Lo que hay es conflicto entre la gente de carne y hueso contra una ciudad que como institución lastima y rechaza a quien sobrevive su propia realidad, porque no tiene códigos comunes con sus habitantes. Cuya élite basa sus relaciones en el proyecto de construcción de un modelo ideal desconectado de la materialidad sobre la que pretende levantarlo (o sobreponerlo).
Así como el Centro se promueve sacudido del berenjenal que es el resto de Cartagena de Indias. Y la ciudad, en su proceso de segregación desconecta ambas cosas, poniendo barreras espaciales entre esa llamada informalidad que considera aberrante, pese a ser fruto de su propia dinámica, y el museo de “lo que vale la pena recordar”. Por eso los pobres de la ciudad van camino al oriente lejano de la ciudad, al culo, apartados de lo que vale la pena recordar. El resultado, citando a Yory, es una ciudad que explica o pretende explicar a sus habitantes pero no los implica.

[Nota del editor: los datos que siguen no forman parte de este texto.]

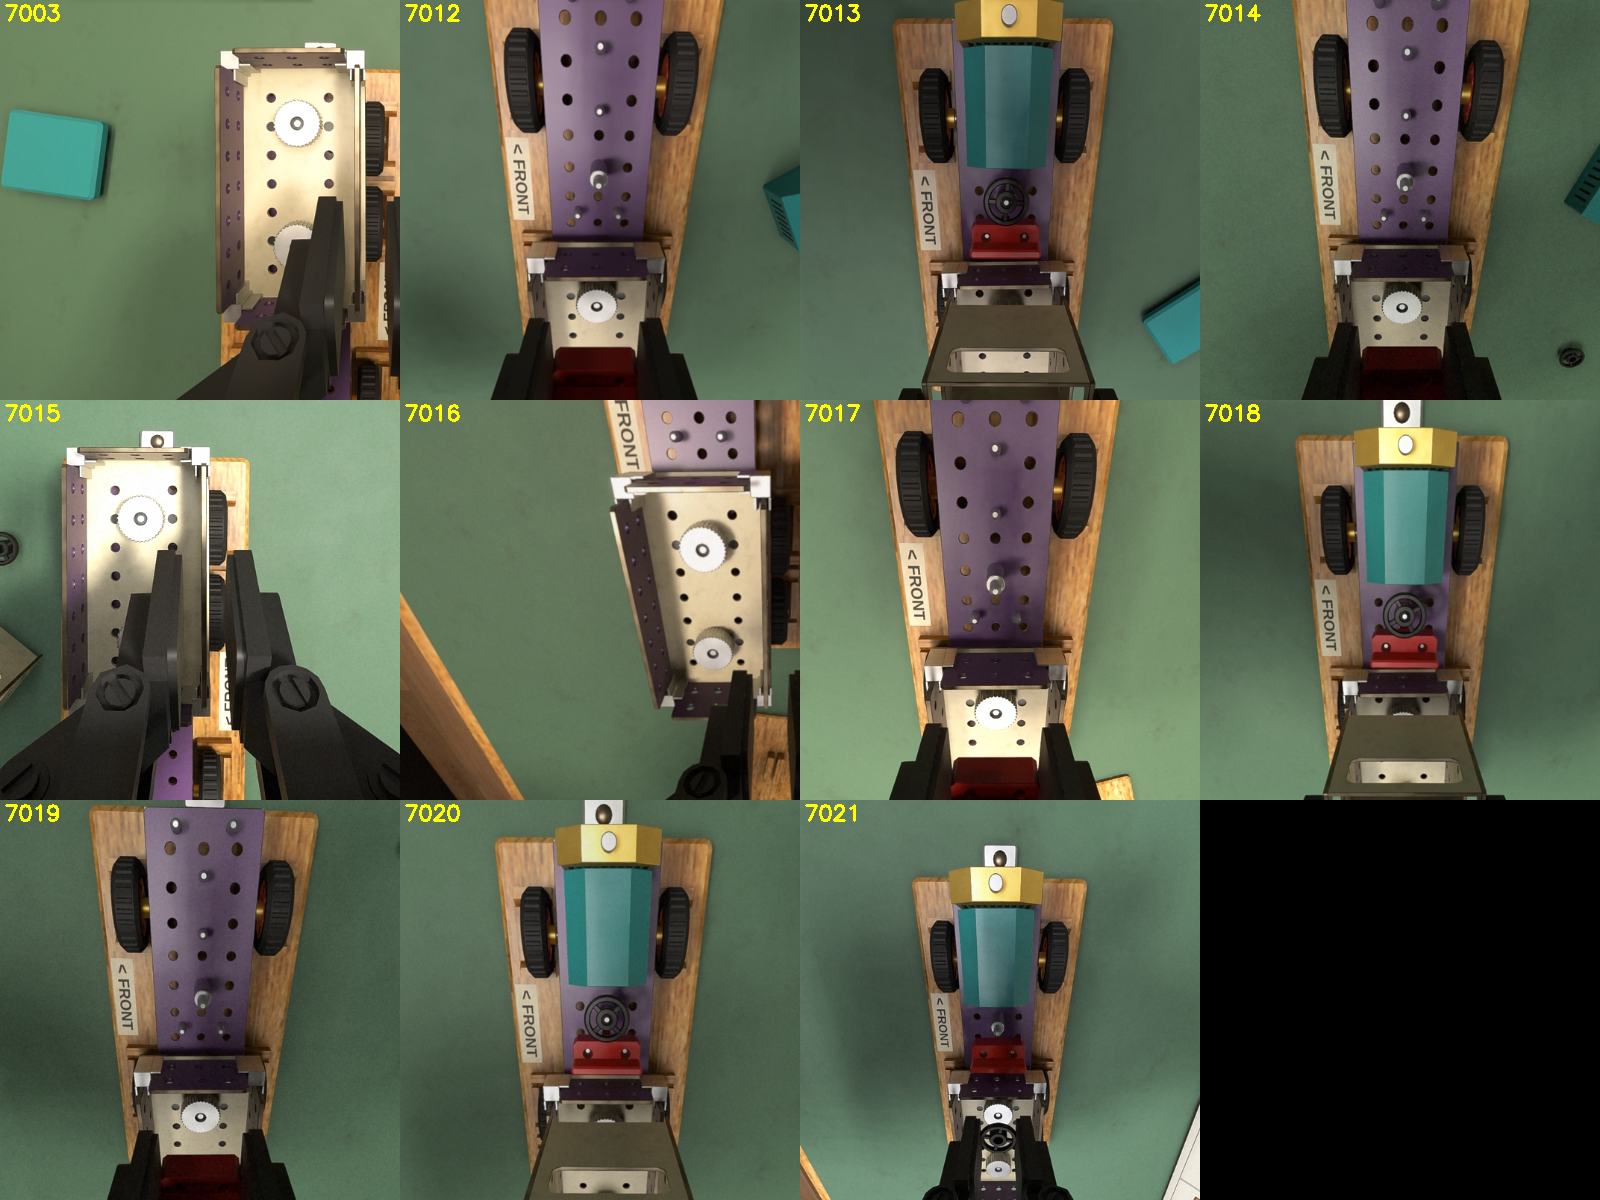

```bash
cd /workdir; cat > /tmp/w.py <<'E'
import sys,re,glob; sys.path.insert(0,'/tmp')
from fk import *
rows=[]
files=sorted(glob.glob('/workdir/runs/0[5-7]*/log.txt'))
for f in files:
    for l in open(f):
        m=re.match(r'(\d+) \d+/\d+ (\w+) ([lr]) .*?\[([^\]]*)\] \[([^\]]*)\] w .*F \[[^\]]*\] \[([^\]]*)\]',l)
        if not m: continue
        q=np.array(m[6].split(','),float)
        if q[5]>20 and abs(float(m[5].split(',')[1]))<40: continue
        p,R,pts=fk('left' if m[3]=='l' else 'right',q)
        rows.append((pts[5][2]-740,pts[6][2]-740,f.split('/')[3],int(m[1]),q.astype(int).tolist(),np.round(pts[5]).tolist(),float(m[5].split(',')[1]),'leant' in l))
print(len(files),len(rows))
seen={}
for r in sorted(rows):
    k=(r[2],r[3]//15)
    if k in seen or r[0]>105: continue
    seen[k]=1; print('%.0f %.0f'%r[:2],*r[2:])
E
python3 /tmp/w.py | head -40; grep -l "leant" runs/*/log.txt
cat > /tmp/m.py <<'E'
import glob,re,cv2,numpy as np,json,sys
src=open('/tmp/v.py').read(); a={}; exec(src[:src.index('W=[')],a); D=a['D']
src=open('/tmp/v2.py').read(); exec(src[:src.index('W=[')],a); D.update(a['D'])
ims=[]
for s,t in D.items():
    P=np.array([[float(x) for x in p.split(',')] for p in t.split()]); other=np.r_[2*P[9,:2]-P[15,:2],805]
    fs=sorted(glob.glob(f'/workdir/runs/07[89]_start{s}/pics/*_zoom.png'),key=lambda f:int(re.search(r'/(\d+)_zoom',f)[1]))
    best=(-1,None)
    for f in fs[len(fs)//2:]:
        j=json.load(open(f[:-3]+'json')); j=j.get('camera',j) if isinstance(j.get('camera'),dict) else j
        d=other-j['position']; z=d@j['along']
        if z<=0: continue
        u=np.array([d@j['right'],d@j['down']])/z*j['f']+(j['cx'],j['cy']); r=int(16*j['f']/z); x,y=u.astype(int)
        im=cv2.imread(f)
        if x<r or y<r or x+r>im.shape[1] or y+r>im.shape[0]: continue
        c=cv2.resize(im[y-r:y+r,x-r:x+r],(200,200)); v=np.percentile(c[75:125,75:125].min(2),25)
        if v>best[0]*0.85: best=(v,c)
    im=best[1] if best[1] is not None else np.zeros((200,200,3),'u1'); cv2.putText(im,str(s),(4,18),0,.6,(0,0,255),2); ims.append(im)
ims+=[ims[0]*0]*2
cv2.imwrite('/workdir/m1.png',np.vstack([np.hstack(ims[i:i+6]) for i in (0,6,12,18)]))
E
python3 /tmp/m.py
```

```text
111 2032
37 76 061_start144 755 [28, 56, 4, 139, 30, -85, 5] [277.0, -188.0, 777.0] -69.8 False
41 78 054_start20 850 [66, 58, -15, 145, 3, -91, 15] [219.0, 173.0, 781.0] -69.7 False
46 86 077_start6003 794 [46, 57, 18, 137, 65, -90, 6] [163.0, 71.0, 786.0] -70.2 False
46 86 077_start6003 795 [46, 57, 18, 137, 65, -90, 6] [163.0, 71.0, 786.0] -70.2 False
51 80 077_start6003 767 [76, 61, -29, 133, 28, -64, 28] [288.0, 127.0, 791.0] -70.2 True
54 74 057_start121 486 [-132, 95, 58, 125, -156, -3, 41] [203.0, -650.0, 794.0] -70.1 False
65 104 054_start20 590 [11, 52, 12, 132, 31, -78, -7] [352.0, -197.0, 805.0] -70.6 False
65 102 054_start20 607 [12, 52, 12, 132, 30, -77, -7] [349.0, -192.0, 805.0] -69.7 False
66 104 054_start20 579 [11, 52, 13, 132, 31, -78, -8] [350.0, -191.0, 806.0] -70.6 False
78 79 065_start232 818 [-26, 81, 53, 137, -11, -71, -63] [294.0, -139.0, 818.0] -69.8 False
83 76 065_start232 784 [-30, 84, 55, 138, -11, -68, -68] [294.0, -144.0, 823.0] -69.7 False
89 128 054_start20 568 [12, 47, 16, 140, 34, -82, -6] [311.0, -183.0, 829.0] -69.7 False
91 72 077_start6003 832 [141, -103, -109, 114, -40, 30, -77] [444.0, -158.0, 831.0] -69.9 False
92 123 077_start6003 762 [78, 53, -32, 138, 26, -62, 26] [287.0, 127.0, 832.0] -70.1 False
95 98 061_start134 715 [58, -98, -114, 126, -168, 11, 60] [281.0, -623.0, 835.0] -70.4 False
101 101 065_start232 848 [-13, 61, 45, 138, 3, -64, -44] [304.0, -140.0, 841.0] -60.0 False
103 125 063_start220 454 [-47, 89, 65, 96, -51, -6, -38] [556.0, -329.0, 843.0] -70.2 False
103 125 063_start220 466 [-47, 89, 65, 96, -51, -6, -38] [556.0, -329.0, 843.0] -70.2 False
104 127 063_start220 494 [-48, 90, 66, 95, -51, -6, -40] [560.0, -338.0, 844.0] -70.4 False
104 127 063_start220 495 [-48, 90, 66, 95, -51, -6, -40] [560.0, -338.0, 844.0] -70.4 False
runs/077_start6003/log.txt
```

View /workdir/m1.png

No implica, por ende, a la “multitud sudorosa que se hacina en ciertas zonas como la esquina del antiguo almacén Tía”, como rotuló un editorial de El Universal” (Septiembre 3 de 2009) a los comerciantes “informales” que allí estaban. “Allí no está la identidad del Centro Histórico”, sentenciaba. La frase hizo parte de un debate en columnas de prensa con el historiador Alfonso Múnera, que un día antes le había criticado la propuesta de disminuir la afluencia de personas, sacando, por ejemplo, oficinas e instituciones educativas del Centro.
No implica a las cocineras, que al no aceptar las ofertas que el Distrito asume como negociación ven caer de noche las tablas de sus cocinas improvisadas (durante más de 20 años, algunas). Como se fueron antes los comerciantes del Muelle de los Pegasos y muchos más, a sobrevivir a otro lado.
En esta lógica estética la gente no es monumental y el Centro sí. “La ciudad es eterna y yo no”, concluye el narrador del video de la marca ciudad que la élite cosmoprovinciana local le pagó a la misma agencia que hizo la marca del Real Madrid; y a partir de la cual, según el director de la Corporación Turismo Cartagena de Indias, Luis Ernesto Araújo, la ciudad debe comenzar a reinventarse (“representarse”).
Como se reinventa ahora el Centro, revitalizado, monumentalizado, pero sin gente sudorosa, sin cocineras de acera y caldero feo, ni en la Plazoleta de la Olímpica ni en el nuevo Camellón de Puerto Duro, donde estará el lugar para que los cartageneros se enamoren. Desde lejos, como enamoran los babosos con la luna.